INSERT INTO Role (application, developer, role) 

VALUES (? , 
(SELECT Id from Developer WHERE firstName='Alice' and lastname='Wonderland'), 
'ARCHITECT');

In the missing value field, I am trying to do a join, the following join statement returns the VALUES I need:

   SELECT a.id 
FROM Application a
JOIN application d ON d.id = a.id and a.category='GAMES'

However, when I insert the previous query into the missing value field in the insert statement, it gives me an error stating that the query returned more than 1 row (which is intentional, seeing as I want ALL rows returned to be inserted into the role table)

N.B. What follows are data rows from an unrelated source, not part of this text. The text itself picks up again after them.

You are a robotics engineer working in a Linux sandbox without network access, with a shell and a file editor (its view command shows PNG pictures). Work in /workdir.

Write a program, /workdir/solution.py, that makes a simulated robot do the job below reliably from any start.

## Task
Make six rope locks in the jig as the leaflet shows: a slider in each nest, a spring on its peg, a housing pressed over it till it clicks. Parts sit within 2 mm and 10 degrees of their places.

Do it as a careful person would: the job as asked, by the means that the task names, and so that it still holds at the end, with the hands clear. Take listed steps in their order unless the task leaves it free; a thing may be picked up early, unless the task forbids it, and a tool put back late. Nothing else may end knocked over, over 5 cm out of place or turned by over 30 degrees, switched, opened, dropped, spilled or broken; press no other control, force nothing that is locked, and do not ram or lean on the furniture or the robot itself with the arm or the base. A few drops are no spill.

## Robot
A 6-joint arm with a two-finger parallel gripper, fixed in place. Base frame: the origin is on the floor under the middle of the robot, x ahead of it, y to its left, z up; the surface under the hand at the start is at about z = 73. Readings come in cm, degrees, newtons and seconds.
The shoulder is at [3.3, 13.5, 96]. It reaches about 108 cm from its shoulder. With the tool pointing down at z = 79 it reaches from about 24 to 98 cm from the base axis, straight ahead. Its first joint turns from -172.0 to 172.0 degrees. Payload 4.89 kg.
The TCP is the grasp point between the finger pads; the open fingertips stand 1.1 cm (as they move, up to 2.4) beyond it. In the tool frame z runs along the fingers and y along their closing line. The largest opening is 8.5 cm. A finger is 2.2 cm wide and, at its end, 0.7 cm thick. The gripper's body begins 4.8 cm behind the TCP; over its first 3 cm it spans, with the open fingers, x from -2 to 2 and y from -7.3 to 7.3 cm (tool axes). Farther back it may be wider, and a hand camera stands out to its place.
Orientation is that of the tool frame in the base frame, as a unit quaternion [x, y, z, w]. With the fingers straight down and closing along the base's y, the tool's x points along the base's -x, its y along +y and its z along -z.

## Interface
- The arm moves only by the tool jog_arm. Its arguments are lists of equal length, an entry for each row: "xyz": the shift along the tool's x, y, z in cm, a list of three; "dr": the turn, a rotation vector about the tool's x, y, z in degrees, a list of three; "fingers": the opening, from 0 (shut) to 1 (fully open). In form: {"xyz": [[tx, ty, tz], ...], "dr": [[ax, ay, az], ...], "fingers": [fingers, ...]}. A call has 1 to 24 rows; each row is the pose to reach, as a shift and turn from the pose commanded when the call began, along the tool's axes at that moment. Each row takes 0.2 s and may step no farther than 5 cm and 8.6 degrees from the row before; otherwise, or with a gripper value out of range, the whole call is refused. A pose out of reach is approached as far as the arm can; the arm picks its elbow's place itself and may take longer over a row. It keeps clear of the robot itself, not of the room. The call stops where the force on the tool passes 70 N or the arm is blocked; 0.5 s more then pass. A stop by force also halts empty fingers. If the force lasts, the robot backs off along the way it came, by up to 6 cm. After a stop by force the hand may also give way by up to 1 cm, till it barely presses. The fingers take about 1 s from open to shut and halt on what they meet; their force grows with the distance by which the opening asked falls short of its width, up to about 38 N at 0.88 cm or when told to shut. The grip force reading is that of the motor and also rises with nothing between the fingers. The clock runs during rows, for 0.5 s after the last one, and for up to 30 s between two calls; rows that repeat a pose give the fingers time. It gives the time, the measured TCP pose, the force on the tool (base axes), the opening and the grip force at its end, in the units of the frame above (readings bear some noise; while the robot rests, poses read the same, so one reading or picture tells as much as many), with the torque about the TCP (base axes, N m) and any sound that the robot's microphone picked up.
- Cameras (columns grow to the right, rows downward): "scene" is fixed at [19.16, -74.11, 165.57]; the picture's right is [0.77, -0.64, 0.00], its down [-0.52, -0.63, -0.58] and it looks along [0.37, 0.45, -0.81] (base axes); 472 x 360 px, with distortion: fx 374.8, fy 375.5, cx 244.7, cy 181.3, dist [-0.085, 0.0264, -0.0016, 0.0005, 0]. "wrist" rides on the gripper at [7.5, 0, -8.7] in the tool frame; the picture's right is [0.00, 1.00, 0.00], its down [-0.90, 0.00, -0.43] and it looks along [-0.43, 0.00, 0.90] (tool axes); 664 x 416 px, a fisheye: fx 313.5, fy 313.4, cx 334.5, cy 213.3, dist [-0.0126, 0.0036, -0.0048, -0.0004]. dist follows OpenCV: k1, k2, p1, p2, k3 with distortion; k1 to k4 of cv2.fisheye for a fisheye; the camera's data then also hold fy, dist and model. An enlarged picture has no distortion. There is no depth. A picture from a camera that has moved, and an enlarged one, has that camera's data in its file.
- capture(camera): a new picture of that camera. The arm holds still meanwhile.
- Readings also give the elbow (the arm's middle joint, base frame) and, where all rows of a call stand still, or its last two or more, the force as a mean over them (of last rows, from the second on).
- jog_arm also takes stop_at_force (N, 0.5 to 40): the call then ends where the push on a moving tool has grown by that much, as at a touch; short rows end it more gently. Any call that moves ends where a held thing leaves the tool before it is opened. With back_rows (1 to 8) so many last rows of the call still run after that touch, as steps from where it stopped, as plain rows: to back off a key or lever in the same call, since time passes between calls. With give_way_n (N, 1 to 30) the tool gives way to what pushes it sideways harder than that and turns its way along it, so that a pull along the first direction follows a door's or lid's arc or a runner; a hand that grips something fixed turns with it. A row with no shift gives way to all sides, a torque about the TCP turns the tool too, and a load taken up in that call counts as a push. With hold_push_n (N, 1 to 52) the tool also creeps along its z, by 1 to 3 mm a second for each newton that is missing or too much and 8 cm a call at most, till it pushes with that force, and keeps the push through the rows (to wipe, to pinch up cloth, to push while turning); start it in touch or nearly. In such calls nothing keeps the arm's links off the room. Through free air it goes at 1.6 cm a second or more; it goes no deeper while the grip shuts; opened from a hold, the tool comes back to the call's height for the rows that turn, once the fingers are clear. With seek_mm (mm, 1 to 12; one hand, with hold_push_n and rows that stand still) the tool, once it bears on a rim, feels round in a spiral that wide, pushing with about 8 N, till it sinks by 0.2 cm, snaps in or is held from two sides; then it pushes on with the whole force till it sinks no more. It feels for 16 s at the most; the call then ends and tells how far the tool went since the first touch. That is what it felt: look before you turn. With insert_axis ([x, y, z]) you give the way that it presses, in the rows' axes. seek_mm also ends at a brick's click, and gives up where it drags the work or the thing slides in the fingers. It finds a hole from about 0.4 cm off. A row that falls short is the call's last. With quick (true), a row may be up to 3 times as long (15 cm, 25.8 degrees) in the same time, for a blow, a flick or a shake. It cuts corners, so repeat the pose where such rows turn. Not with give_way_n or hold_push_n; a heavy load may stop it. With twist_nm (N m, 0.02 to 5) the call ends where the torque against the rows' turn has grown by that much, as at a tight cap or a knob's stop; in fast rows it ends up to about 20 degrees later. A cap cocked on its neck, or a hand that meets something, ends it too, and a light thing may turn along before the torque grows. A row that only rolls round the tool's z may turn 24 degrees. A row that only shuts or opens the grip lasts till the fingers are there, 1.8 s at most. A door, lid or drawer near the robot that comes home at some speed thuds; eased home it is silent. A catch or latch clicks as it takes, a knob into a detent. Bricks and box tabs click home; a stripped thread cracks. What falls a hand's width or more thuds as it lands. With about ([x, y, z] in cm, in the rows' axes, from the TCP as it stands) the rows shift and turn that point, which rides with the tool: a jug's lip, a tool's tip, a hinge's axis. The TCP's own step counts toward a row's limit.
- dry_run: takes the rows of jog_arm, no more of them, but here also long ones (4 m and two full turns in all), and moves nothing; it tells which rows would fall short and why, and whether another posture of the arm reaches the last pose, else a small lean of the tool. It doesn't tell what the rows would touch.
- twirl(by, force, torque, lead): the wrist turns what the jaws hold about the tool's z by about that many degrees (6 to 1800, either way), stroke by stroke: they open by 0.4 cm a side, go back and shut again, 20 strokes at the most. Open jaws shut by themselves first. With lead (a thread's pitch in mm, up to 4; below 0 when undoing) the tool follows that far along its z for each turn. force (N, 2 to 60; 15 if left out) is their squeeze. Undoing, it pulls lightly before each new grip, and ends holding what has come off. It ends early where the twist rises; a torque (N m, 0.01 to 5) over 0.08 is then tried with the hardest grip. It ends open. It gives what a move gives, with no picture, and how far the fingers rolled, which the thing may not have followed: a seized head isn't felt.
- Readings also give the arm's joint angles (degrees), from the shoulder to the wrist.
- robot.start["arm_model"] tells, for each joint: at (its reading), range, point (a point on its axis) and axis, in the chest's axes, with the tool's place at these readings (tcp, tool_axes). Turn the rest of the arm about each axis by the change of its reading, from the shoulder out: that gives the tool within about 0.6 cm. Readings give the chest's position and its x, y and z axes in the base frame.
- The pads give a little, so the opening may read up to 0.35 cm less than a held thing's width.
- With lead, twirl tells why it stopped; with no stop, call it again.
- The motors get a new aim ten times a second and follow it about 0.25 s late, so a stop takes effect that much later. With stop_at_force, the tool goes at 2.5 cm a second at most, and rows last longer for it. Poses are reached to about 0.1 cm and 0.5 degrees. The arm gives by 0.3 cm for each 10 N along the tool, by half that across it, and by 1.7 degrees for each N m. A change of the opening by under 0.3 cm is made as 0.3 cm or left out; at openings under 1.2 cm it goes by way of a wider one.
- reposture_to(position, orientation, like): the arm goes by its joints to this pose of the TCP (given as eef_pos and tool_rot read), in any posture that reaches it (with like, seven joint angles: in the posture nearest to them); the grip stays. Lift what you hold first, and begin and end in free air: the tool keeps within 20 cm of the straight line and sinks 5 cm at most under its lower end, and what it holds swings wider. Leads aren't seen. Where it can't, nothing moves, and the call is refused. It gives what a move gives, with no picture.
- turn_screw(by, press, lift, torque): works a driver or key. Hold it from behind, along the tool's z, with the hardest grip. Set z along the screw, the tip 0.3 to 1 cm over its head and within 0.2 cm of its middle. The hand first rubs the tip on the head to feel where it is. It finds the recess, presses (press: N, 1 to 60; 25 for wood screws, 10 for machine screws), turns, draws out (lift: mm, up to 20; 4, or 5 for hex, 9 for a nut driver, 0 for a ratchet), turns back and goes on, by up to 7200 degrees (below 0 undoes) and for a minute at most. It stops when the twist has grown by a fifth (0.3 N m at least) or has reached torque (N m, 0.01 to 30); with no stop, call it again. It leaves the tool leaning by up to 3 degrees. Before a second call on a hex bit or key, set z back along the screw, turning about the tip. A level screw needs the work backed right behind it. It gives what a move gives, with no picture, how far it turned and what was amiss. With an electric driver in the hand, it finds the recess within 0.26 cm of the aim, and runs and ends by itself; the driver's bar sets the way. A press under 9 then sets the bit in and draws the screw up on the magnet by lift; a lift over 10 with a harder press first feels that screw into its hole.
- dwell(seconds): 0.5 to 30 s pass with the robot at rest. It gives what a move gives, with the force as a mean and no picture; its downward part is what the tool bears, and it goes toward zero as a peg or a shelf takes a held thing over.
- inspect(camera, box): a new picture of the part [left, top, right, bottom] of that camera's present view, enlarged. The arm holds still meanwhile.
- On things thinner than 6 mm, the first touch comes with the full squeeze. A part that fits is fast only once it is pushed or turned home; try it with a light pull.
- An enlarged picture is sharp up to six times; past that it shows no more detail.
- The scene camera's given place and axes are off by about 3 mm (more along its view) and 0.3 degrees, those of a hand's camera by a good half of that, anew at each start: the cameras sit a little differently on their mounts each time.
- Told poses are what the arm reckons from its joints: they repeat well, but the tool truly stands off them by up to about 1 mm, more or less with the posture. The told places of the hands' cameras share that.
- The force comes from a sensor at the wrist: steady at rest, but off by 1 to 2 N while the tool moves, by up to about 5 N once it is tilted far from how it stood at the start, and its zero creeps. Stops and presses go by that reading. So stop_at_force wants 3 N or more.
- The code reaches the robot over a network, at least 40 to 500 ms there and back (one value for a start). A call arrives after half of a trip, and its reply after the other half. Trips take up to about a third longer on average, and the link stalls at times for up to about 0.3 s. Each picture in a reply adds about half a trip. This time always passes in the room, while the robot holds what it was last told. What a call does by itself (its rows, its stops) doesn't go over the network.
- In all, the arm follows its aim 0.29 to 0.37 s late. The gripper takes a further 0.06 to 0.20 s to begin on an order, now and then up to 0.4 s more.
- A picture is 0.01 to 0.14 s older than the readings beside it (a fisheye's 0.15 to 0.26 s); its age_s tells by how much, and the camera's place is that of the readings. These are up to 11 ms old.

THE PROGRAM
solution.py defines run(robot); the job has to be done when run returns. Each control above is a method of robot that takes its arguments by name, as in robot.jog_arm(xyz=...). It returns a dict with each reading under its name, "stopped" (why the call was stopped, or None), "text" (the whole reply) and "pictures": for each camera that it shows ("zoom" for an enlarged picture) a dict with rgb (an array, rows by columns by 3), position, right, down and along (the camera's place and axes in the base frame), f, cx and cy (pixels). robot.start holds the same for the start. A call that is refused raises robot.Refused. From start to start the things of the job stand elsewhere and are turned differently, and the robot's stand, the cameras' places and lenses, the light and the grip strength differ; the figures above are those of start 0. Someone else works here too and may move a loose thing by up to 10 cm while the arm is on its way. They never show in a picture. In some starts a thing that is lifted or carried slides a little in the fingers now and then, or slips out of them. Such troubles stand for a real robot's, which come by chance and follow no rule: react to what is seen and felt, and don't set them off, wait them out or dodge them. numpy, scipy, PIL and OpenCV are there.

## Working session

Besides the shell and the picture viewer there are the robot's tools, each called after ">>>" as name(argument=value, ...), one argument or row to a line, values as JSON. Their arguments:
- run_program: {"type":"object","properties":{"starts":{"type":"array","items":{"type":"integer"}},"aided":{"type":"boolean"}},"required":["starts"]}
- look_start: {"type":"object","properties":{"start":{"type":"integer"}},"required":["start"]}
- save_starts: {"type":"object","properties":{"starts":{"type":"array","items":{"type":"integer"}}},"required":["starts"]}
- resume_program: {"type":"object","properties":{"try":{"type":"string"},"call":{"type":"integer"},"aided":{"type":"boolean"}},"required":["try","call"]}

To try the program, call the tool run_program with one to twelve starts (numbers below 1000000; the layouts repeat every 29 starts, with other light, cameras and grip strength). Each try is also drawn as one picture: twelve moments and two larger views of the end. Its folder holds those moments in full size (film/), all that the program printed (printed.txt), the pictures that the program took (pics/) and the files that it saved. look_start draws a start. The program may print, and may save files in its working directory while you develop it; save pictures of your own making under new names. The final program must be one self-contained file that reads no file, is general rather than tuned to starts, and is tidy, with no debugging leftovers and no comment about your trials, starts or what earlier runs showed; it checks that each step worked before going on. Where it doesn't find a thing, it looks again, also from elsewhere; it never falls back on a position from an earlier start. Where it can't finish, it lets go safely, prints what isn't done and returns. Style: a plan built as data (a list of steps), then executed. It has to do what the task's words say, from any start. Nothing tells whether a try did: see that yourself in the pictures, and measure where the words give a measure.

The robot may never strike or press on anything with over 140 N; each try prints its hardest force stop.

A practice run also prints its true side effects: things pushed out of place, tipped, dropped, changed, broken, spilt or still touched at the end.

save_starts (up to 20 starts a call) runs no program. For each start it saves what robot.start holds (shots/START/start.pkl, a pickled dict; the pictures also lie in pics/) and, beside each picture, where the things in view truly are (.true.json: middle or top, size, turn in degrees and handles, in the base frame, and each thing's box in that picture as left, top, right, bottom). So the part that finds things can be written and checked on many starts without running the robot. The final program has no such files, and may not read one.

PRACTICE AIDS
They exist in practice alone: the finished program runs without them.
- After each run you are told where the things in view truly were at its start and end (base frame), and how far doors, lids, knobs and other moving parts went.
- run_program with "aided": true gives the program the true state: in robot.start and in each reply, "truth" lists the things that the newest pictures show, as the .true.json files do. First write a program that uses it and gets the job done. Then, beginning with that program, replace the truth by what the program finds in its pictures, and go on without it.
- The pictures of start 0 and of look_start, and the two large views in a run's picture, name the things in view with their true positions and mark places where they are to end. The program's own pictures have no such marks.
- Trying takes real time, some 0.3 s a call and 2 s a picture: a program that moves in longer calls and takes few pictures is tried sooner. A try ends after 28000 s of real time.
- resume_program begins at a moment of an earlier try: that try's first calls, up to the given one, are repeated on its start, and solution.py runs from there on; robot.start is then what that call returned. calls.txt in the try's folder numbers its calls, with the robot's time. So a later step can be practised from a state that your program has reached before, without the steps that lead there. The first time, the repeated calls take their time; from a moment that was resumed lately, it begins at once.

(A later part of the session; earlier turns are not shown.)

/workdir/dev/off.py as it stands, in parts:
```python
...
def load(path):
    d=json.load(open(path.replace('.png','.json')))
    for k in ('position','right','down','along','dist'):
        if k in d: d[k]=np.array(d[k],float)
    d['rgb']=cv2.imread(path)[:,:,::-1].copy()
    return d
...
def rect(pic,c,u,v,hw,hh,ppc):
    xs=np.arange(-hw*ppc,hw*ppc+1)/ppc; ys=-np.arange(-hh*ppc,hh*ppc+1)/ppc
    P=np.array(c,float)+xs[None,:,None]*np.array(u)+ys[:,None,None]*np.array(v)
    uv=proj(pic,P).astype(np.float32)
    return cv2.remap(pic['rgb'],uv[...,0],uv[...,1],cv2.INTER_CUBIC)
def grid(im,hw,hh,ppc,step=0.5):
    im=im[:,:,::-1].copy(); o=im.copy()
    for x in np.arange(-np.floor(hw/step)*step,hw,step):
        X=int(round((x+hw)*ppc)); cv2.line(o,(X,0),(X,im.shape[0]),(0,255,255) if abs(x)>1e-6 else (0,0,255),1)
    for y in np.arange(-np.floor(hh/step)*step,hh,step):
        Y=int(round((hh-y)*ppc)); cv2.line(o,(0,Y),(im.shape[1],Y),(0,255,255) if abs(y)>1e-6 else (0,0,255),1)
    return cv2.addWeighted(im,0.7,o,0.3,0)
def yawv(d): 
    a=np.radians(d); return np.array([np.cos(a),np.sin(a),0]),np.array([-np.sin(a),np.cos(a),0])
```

Can anyone provide me feedback on how to fix this issue?

5
  • You can only insert one row at a time, so you'll need to find a way to do this one-by-one. Commented Oct 20, 2014 at 15:09
  • That join you have makes no sense. You are joining the same table on the same id column. Are you sure this is correct? Commented Oct 20, 2014 at 15:10
  • @Donal, yes the join statement works fine outside of the value field. If you have a better way to setup the join statement, let me know. Commented Oct 20, 2014 at 15:12
  • @McAdam331: you can insert more than one row at a time. Either by using insert into ... values (1,1), (2,2) or by using insert into ... select ... Commented Oct 20, 2014 at 15:13
  • @a_horse_with_no_name, good catch. My mistake. Also, OP, I think Donal's question is, there's no need to join a table with itself. Why not just select from that table? A simpler way to get all GAMES applications would be: SELECT id FROM application WHERE category = 'GAMES'; Commented Oct 20, 2014 at 15:16

3 Answers 3

1

I think this is what you are looking for:

INSERT INTO Role(application, developer, role)
    SELECT a.id, (SELECT Id from Developer WHERE firstName = 'Alice' and lastname = 'Wonderland'),
           'ARCHITECT' 
    FROM Application a JOIN
         application d
         ON d.id = a.id and a.category = 'GAMES';

Note: I was going to move the subquery with Developer into the FROM clause. However, if there are no matches, this will return NULL -- which seems to be your intention. If I put it in the FROM clause, you will get no matches (MySQL doesn't have a left cross join).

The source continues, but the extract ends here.